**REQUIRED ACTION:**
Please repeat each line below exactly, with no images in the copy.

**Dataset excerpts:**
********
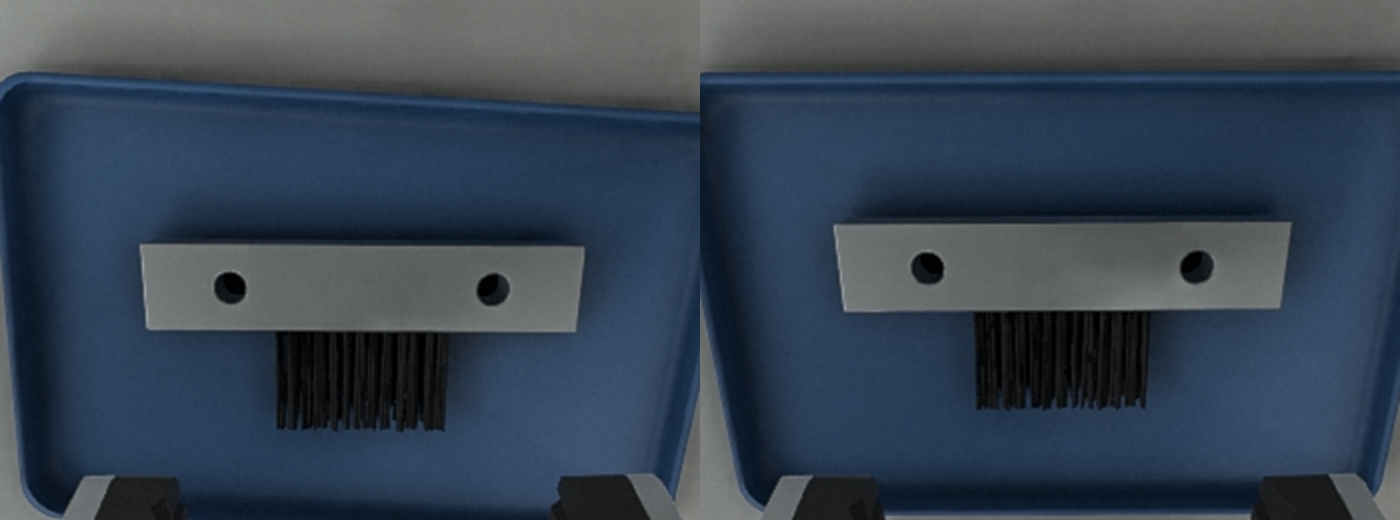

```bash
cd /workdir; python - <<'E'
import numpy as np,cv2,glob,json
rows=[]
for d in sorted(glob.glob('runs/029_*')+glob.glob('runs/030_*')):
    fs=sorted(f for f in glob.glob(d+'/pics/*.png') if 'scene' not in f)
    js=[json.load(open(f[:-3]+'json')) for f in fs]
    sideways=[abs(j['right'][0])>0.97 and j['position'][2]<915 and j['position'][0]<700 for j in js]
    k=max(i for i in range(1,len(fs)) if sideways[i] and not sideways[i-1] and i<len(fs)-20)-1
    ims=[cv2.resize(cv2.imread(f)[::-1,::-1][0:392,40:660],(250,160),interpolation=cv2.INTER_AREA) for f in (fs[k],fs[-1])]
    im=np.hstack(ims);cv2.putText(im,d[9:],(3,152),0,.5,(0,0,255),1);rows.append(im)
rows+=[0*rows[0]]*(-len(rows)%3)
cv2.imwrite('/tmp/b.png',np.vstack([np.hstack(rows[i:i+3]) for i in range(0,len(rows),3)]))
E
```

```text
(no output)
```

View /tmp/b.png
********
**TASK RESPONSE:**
```bash
cd /workdir; python - <<'E'
import numpy as np,cv2,glob,json
rows=[]
for d in sorted(glob.glob('runs/029_*')+glob.glob('runs/030_*')):
    fs=sorted(f for f in glob.glob(d+'/pics/*.png') if 'scene' not in f)
    js=[json.load(open(f[:-3]+'json')) for f in fs]
    sideways=[abs(j['right'][0])>0.97 and j['position'][2]<915 and j['position'][0]<700 for j in js]
    k=max(i for i in range(1,len(fs)) if sideways[i] and not sideways[i-1] and i<len(fs)-20)-1
    ims=[cv2.resize(cv2.imread(f)[::-1,::-1][0:392,40:660],(250,160),interpolation=cv2.INTER_AREA) for f in (fs[k],fs[-1])]
    im=np.hstack(ims);cv2.putText(im,d[9:],(3,152),0,.5,(0,0,255),1);rows.append(im)
rows+=[0*rows[0]]*(-len(rows)%3)
cv2.imwrite('/tmp/b.png',np.vstack([np.hstack(rows[i:i+3]) for i in range(0,len(rows),3)]))
E
```

```text
(no output)
```

View /tmp/b.png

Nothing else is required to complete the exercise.